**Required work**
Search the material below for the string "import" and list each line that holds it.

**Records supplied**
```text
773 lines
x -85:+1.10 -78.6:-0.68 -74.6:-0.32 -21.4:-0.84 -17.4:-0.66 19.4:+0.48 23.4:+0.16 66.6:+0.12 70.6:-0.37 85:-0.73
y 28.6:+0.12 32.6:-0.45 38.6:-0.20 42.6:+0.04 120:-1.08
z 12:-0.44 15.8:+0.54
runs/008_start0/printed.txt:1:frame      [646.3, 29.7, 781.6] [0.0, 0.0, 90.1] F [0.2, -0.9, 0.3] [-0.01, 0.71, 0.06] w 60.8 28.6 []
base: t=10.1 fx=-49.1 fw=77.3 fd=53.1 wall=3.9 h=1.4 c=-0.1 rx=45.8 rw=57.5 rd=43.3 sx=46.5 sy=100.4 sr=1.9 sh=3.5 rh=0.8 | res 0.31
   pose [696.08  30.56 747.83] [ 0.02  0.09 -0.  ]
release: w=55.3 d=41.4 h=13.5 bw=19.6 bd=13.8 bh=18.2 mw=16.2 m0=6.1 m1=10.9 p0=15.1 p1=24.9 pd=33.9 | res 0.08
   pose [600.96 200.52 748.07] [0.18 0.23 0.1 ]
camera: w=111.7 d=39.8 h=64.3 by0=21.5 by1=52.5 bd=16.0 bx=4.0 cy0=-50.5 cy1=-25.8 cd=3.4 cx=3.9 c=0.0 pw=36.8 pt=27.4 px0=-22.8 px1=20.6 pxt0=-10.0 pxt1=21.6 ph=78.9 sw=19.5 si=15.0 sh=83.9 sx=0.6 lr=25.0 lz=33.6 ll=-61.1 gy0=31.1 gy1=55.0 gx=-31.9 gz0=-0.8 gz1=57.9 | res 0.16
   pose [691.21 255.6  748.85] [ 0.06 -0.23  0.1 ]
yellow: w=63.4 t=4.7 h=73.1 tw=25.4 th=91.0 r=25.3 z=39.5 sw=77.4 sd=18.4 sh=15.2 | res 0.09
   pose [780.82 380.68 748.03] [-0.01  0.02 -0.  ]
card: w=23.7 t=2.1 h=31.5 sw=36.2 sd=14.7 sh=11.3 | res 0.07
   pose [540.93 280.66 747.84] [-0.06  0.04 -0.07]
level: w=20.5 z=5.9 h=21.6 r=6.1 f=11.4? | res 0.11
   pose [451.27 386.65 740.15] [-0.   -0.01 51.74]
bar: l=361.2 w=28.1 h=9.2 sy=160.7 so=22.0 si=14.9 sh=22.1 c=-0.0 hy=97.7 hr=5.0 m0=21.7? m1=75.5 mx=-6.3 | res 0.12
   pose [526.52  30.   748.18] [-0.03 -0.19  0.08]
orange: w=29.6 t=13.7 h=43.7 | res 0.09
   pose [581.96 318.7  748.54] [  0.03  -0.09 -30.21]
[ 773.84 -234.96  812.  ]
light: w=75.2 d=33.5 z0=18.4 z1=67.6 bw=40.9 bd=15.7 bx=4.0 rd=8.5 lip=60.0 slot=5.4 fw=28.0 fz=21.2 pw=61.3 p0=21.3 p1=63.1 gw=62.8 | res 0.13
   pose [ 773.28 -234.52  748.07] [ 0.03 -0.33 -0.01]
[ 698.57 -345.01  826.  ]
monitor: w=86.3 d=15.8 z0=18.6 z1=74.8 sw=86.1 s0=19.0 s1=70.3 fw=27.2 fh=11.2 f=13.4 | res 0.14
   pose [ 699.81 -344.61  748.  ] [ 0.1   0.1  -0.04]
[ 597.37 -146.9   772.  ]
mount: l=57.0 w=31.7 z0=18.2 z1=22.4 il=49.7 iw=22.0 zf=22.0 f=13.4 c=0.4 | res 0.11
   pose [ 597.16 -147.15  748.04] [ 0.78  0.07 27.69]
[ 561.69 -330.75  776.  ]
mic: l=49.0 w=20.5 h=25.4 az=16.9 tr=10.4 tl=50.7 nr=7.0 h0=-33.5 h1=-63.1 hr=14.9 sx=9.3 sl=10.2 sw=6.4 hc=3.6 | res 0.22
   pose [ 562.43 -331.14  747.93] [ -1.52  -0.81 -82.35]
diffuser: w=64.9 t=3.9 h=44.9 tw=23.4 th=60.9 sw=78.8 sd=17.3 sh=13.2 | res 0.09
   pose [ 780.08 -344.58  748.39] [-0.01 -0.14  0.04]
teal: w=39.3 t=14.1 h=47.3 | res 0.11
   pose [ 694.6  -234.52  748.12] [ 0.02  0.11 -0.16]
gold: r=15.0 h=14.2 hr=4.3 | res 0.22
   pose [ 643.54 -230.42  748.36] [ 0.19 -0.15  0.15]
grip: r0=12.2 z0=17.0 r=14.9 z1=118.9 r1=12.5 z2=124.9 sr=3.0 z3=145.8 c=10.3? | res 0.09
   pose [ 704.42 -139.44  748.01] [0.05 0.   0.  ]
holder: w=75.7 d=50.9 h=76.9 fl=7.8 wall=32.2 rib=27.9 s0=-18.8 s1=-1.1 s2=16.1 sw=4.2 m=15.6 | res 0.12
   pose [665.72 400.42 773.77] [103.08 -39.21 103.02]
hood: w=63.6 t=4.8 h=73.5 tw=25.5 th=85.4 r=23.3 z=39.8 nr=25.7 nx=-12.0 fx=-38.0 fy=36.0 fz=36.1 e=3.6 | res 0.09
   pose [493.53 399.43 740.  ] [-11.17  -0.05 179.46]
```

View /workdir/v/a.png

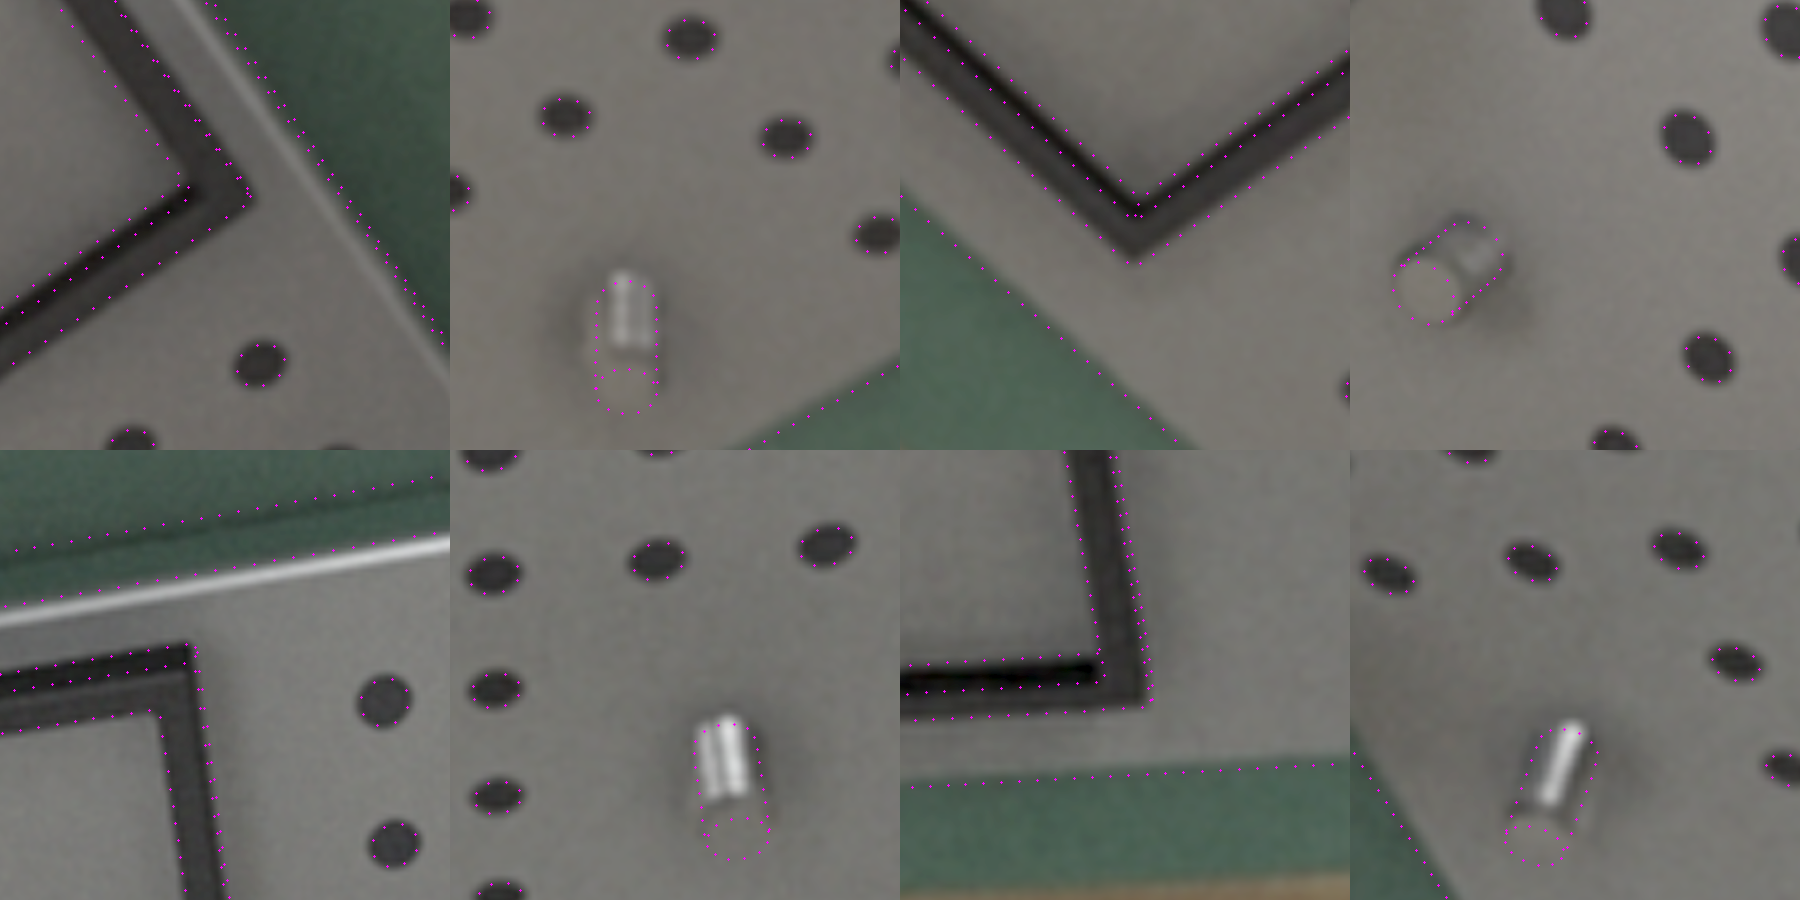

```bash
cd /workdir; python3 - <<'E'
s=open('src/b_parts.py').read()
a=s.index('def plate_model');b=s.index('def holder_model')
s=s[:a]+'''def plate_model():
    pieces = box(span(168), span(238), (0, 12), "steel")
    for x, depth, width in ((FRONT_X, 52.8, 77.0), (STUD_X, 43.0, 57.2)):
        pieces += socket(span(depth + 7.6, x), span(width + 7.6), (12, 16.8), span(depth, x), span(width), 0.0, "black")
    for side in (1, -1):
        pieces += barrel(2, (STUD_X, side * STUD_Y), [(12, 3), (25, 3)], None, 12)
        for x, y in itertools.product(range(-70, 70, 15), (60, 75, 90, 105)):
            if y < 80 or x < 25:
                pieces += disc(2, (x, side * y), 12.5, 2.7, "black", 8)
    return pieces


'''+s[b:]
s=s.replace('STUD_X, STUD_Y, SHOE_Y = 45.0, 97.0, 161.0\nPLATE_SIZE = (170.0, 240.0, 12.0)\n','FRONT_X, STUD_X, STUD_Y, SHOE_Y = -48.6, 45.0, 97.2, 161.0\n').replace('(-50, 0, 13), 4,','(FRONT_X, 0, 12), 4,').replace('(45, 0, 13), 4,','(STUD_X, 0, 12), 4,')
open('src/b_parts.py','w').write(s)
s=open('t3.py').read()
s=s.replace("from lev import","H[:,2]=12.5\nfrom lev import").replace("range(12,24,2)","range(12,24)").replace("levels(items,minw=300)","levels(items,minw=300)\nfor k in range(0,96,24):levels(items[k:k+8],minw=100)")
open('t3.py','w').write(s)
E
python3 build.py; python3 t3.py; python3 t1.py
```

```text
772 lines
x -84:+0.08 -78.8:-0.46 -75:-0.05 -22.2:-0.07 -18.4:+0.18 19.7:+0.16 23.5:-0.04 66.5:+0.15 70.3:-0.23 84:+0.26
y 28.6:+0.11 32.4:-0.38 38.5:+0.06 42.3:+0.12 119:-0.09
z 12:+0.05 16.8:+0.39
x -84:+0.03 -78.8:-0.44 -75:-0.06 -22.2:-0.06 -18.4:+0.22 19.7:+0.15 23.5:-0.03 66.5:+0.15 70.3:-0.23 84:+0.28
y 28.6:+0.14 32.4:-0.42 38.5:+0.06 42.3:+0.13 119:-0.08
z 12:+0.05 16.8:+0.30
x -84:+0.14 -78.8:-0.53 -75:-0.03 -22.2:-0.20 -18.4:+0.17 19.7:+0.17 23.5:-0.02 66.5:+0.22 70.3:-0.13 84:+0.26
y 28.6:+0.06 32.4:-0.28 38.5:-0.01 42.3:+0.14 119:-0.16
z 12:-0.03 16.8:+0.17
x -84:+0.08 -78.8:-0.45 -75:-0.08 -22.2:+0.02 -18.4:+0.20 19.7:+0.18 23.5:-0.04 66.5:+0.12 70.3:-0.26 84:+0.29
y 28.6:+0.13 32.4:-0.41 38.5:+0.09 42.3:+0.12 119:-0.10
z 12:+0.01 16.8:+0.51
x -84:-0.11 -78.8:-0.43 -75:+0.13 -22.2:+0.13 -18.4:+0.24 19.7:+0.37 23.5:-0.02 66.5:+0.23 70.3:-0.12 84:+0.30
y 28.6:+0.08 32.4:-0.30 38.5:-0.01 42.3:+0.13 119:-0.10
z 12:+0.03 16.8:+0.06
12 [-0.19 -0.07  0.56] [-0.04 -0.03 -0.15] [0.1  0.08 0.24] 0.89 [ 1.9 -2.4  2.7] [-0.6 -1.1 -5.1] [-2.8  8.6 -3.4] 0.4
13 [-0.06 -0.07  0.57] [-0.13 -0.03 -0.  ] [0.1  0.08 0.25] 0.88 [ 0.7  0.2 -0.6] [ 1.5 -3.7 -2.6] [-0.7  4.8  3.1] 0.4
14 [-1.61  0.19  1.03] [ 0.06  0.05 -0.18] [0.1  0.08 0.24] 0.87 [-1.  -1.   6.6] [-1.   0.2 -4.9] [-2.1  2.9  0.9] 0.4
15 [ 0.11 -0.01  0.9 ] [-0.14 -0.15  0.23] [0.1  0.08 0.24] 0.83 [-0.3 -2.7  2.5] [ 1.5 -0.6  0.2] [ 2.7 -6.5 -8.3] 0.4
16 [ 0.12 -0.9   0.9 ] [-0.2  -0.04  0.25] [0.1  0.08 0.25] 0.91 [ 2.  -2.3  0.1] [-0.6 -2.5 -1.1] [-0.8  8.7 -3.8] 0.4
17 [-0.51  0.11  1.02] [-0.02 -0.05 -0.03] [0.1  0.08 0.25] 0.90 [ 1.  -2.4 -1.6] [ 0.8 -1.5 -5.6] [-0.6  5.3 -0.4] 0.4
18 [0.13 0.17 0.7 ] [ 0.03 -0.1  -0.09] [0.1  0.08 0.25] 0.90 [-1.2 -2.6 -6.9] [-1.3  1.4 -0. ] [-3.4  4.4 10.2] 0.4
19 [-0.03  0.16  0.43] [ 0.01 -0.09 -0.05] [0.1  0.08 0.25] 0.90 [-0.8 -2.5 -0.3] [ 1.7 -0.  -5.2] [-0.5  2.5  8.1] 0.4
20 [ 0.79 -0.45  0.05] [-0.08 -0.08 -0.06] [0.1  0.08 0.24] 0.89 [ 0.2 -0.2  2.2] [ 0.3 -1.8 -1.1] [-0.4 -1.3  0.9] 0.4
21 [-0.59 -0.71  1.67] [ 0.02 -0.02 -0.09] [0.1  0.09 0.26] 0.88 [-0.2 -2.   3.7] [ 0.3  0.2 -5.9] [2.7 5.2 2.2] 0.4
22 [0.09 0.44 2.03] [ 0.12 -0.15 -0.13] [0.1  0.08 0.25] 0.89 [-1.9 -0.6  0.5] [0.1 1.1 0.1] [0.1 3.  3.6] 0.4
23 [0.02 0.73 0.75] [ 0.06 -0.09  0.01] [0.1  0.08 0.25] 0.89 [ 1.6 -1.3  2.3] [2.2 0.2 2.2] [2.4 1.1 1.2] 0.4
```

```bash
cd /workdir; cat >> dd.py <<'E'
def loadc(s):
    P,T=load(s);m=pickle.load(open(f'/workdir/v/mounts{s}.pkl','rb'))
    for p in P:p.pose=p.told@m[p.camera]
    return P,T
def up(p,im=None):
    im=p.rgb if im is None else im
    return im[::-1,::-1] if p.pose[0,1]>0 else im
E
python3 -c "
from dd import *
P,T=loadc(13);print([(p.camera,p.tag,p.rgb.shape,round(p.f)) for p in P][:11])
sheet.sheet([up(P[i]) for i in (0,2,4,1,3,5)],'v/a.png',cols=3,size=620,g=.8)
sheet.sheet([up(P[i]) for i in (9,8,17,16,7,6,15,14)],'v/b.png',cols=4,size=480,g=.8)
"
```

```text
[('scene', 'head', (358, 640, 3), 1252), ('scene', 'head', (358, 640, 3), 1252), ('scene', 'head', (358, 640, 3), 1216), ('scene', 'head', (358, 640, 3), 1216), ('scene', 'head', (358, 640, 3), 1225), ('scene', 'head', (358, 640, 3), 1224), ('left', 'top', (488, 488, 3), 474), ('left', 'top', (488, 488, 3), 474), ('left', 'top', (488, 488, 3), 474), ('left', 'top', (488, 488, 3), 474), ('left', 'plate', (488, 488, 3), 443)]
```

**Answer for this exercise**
s=s.replace("from lev import","H[:,2]=12.5\nfrom lev import").replace("range(12,24,2)","range(12,24)").replace("levels(items,minw=300)","levels(items,minw=300)\nfor k in range(0,96,24):levels(items[k:k+8],minw=100)")
from dd import *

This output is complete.